Tuesday, August 1, 2017

The Nuts and Bolts of Well Testing

Well testing is a dynamic process. At its simplest, a test discovers if a formation can flow and permits sampling of the produced fluid. Analysis can yield further information like the extent of formation damage near the borehole, reservoir permeability and heterogeneity, and initial productivity index. For this , engineers induce pressure transients by changing the rate that formation fluids enter the borehole and recording the resulting downhole pressure versus time. Transient tests can also reveal the reservoir's areal extent and vertical layering. 

Testing hardware has to perform a range of tasks. First, the formation being tested must flow. If the well has not already been completed, it needs to be temporarily completed-that is, to have a packer set above the test zone to isolate it from the wellbore fluid's hydrostatic pressure. 

To induce pressure transients, the engineer needs to control the well. The easiest method is surface shut-in. But during pressure buildup, the column of fluid between the point of shut-in and the formation has to be compressed by inflowing formation fluid-the so called wellbore storage effect. Data analysis usually requires that pressure be recorded until wellbore storage no longer dominates. 

When the wellbore volume is large (as in deep or horizontal wells) or the wellbore fluids highly compressible (as in gas wells), the wellbore storage effect cant last a prohibitevely long time. One way to minimize wellbore storage places a test valve downhole, as close as possible to the formation. Pressure gauges must be located below this test valve. 

Data gathering is not an exclusively downhole activity. On surface, after the fluid has been controlled and separated, flow rate can be measured. Taking a sample of the produced fluid is also important. Detailed analysis of samples not only sheds light on the composition of the produced fluid but also offers insight into the reservoir itself. The dynamic performace of a reservoir is both a function of the formation and the formation fluid. 
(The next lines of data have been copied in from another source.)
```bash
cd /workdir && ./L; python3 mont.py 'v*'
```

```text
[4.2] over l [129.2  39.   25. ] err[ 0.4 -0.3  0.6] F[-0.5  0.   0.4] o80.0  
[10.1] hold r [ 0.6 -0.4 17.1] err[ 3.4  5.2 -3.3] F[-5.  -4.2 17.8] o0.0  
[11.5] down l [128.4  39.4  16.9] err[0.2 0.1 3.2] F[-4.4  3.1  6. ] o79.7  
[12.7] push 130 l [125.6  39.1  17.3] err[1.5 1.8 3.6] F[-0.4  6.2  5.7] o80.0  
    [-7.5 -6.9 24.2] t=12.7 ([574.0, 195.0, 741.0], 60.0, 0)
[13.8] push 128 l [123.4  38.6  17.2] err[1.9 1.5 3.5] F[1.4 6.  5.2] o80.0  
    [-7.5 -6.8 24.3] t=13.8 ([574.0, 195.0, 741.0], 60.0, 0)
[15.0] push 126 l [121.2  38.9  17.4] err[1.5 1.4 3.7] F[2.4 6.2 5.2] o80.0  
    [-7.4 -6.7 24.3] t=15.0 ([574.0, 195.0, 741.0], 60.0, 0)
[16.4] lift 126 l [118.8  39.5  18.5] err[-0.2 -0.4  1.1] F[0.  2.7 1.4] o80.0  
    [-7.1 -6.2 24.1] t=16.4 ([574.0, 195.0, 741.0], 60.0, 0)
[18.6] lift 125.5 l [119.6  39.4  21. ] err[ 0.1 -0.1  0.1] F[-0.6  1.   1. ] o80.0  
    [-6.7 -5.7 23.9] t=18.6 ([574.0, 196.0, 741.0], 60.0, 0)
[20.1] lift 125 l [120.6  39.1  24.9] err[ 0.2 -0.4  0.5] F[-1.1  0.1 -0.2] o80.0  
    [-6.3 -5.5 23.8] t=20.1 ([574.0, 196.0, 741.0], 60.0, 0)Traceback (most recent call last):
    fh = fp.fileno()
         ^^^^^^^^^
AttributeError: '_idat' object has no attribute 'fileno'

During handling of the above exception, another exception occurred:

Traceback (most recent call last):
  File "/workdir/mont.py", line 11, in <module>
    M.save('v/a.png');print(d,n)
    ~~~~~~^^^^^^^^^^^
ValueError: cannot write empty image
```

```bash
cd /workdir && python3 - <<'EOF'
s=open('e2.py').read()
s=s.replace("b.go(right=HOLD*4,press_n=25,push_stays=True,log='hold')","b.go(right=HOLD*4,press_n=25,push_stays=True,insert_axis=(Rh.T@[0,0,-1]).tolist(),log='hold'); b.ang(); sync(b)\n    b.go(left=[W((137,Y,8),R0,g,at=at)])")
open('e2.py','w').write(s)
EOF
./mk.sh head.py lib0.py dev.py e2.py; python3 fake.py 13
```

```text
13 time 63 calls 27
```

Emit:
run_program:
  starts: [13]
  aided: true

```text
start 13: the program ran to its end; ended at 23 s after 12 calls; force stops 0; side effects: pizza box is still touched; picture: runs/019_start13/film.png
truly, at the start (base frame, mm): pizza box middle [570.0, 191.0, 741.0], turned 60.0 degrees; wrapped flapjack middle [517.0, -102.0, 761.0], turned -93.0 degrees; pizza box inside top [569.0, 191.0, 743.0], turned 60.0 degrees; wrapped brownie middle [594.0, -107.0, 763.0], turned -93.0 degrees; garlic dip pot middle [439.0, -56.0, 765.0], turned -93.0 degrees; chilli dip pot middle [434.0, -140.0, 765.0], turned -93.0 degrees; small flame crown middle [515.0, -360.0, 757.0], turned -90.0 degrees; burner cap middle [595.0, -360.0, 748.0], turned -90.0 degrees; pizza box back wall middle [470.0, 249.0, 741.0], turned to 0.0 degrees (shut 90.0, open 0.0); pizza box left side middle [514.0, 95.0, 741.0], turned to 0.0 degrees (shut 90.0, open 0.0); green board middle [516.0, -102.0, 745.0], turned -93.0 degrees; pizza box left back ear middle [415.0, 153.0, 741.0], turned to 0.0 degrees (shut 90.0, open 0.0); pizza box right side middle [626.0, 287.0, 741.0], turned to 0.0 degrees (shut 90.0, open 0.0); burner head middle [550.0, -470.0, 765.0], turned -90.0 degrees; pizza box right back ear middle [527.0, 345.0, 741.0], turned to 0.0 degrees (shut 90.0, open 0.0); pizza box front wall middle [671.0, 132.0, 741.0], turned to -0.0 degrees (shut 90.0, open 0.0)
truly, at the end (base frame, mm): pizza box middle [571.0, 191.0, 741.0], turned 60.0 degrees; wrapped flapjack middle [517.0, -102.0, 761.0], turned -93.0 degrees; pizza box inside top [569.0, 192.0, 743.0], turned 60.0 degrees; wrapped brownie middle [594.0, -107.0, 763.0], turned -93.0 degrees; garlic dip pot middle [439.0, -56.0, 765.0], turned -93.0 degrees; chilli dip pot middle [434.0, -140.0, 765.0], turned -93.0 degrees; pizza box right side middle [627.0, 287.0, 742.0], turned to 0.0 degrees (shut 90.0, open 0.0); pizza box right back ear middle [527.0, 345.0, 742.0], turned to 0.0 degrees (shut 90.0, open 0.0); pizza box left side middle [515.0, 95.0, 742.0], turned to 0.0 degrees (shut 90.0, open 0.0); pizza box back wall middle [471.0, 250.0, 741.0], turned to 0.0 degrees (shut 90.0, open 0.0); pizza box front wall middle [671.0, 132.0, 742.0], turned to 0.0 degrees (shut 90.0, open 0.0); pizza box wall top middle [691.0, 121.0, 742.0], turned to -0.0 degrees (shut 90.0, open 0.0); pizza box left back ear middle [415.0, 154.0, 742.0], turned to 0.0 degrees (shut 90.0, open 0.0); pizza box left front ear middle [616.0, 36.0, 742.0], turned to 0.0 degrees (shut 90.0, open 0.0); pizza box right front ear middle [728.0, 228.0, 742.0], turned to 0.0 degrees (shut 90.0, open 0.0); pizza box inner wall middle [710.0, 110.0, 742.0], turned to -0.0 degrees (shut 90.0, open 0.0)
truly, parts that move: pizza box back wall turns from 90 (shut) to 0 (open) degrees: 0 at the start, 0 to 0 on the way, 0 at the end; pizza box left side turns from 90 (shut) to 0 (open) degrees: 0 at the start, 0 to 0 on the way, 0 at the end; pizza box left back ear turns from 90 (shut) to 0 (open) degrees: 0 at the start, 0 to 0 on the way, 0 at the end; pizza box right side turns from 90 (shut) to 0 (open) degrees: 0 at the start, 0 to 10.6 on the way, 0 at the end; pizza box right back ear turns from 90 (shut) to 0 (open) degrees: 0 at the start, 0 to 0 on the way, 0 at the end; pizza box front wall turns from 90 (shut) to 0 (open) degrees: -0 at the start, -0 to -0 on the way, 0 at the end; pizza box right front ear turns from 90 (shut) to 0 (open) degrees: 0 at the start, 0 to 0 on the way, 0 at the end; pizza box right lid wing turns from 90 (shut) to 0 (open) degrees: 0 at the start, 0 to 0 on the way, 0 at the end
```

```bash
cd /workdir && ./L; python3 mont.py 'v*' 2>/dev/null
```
Openhole Testing- The first tests were conducted in open hole with the tools conveyed into the well on drillpipe-openhole drillstem test (DSTs). while the earliest DST hardware back to Johnston tools of the 1920s, the modern era of testing really started in 1950s. Then, multiflow evaluation tools were introduced, making possible repeated flow and shut-in cycles rather than the single flow and buildup offered before.

Today, multiflow evaluation tools are still used in the majority of openhole DSTs. If hdyrocarbons are detected in either cores or cuttings during drilling or indicated by logs, a DST may be used to rapidly assess the production potential of the formation. Drilling information or a wireline caliper log are used to locate a suitable packer seat- a section of openhole that is in gauge and looks capable of facilitating a good seal. The test string is designed so that the packer is opposite its seat when the perforated anchor is at the bottom of the well. 

The packer is traditionally a solid unit of rubber that expands when some of the weight of the string is set down onto the anchor. The test valve is also opened and closed by setting down and picking up on the string. Therefore, to ensure that pipe manipulation does not unset the packer, a tool above it hydraulically maintains the downward force. The packer can be unset only by an extended pull for several minutes. After the test has been completed and the test string pulled out of hole, drilling continues and the process can be repeated on subsequent hydrocarbon shows.